Kaiser argues that because the Agreement at issue here does not preclude public injunctive relief, the McGill rule is inapposite. It relies on Lee v. Postmates Inc., where a judge in this District addressed a similar arbitration agreement. In Lee, the court concluded that because the arbitration agreement (which included a class action waiver) did not prevent the arbitrator from awarding public injunctive relief, the McGill rule did not apply and the claims were subject to arbitration. Lee v. Postmates Inc., 18-CV-03421-JCS, 2018 WL 4961802, at *9 (N.D. Cal. Oct. 15, 2018), motion to certify appeal granted, 18-CV-03421-JCS, 2019 WL 1864442 (N.D. Cal. Apr. 25, 2019); see also Ionescu v. Extra Space Storage Inc., 19-CV-02226-YGR, 2019 WL 3997480, at *4 (N.D. Cal. Aug. 23, 2019) ("That the Arbitration Provision prohibits plaintiffs from proceeding `on a representative basis' ... does not mean that an arbitrator cannot award injunctive relief benefiting the public at large. As McGill itself makes clear, an action seeking public injunctive relief is not a "representative action."); Garcia v. Kakish, 1:17-CV-00374-JLT, 2017 WL 2773667, at *7 (E.D. Cal. June 27, 2017), report and recommendation adopted, 1:17-CV-00374-JLT, 2017 WL 4325777 (E.D. Cal. Sept. 29, 2017) (declining to invalidate arbitration agreement under McGill where there were was no "explicit provision waiving a buyer's right to seek public injunctive relief, and no agreement between the parties regarding whether the effect of the provision constitutes such a waiver.").

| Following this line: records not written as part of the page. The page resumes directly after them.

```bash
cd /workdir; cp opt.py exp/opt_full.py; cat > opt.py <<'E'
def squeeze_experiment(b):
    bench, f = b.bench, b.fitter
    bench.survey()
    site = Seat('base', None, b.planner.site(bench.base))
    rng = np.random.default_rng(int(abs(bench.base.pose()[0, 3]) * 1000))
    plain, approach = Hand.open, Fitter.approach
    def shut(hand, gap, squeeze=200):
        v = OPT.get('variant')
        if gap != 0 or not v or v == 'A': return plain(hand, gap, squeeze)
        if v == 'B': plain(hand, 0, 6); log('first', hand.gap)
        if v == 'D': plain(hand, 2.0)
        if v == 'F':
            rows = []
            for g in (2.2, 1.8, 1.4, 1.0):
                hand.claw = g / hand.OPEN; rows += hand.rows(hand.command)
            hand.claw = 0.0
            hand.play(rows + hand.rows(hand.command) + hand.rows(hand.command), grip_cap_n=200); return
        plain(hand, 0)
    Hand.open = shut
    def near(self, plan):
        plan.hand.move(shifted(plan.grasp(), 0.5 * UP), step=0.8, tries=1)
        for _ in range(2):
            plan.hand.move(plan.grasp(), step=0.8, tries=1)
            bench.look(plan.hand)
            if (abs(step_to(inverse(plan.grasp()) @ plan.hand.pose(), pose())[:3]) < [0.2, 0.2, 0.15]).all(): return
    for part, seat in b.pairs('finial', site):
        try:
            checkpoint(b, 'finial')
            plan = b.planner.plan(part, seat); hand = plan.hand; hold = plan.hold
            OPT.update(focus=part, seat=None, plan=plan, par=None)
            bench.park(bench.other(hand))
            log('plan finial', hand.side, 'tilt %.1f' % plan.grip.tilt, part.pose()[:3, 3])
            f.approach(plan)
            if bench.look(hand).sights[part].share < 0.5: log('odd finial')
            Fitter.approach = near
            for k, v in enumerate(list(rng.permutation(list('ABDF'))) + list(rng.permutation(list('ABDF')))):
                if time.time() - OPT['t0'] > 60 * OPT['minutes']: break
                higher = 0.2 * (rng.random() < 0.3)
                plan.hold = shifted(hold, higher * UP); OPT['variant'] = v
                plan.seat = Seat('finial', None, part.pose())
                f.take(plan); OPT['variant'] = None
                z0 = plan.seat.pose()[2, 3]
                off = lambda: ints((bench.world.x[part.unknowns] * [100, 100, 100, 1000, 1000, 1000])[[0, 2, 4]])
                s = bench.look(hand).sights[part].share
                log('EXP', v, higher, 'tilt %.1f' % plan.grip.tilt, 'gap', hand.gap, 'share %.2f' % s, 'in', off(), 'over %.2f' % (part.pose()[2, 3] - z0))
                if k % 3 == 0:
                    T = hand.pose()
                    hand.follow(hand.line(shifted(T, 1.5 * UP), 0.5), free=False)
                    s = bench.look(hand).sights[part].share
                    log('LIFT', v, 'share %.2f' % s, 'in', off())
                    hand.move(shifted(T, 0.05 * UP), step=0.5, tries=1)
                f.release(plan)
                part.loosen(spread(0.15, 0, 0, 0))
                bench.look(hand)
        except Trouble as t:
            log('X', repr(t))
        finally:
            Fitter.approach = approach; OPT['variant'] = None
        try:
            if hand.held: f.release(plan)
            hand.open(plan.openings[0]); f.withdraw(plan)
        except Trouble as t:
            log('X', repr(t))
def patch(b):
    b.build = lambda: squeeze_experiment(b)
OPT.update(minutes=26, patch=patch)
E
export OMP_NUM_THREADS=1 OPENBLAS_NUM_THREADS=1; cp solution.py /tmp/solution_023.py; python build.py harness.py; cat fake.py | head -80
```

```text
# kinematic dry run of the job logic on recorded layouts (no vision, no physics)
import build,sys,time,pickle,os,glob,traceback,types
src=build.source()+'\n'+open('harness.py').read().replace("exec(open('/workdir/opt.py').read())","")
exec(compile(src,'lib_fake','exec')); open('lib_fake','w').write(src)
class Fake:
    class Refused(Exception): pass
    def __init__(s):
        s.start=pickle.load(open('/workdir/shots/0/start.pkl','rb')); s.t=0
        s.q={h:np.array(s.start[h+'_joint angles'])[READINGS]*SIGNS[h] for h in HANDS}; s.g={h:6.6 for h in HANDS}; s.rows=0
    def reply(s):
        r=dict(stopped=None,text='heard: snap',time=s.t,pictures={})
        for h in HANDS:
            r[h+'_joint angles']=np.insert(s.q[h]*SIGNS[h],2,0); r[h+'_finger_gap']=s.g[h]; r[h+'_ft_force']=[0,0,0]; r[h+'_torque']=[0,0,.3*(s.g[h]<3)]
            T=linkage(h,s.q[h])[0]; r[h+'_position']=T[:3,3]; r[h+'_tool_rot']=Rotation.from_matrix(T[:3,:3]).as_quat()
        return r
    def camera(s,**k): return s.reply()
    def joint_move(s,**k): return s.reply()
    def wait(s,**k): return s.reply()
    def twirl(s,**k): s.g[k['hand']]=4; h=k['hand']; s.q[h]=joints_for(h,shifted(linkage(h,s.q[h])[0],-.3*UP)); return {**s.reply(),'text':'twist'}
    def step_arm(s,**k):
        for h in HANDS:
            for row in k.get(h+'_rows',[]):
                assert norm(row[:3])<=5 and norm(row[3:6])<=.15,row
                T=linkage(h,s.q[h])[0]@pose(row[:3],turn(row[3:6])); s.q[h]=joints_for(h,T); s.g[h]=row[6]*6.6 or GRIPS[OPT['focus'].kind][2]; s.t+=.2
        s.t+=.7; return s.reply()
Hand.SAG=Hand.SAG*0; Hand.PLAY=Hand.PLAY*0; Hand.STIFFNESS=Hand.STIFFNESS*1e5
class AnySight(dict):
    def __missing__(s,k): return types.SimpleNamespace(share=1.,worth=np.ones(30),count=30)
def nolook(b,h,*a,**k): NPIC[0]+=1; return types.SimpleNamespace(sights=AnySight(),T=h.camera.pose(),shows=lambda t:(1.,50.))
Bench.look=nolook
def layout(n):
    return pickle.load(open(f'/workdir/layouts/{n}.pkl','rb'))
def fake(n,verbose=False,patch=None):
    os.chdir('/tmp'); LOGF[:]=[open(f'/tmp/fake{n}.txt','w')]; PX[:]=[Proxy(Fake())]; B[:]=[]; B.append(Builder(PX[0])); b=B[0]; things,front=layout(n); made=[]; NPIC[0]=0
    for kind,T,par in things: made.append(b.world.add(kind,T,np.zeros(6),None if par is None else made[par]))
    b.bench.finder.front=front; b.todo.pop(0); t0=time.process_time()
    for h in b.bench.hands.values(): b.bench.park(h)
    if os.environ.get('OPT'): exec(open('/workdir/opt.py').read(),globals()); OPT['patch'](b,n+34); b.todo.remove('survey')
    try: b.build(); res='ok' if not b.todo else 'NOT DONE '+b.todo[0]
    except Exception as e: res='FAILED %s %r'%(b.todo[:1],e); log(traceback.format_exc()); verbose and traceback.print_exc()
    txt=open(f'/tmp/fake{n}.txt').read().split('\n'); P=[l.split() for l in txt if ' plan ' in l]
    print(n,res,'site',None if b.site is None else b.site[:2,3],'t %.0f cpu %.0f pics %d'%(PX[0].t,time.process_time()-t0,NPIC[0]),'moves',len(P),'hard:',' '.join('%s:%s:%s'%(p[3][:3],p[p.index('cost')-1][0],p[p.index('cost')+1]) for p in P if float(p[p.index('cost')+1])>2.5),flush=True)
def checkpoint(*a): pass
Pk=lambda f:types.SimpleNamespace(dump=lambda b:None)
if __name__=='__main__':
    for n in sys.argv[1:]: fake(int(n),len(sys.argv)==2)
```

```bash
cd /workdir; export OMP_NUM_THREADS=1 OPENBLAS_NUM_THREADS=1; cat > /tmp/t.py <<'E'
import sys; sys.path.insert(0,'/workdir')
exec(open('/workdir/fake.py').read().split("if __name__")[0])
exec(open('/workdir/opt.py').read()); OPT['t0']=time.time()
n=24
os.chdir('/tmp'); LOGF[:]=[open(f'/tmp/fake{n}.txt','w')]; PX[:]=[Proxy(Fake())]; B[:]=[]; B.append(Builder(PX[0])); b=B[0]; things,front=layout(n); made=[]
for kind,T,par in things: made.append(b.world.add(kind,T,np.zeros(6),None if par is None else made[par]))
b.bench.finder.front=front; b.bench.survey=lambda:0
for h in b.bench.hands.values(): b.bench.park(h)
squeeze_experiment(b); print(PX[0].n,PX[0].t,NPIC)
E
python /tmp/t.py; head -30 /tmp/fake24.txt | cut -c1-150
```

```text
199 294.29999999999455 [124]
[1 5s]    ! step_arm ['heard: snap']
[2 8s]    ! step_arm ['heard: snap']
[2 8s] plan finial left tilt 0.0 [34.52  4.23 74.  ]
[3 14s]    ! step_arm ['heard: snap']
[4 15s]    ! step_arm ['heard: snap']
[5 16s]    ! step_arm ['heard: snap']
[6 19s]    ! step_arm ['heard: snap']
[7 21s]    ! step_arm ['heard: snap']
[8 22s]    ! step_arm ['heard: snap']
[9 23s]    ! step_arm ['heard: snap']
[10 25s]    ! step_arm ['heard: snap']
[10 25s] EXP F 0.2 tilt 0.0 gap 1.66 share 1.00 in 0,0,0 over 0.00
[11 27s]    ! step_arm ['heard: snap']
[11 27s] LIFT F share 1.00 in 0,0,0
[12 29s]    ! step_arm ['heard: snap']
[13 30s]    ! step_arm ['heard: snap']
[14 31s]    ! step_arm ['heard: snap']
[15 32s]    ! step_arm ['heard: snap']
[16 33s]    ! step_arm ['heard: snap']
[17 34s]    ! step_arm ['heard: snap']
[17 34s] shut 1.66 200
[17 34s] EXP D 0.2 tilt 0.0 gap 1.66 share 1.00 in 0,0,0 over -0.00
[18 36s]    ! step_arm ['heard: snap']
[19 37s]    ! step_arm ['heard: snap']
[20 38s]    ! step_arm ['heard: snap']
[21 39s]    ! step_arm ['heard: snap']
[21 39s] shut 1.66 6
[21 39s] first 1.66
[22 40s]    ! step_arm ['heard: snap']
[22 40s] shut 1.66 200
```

Hunter points to nothing in the Agreement here that would preclude the arbitrator from awarding public injunctive relief. The McGill rule does not apply. All of Hunter's claims will be sent to arbitration.
Kaiser's and USBC's motions to compel arbitration are GRANTED in full, except that the substantively unconscionable provisions concerning fee shifting and the costs of arbitration as identified above are severed and unenforceable. This case will be administratively closed pending completion of the arbitration. Every 180 days from the date below, counsel shall file a joint Status Update informing me about the status of the arbitration.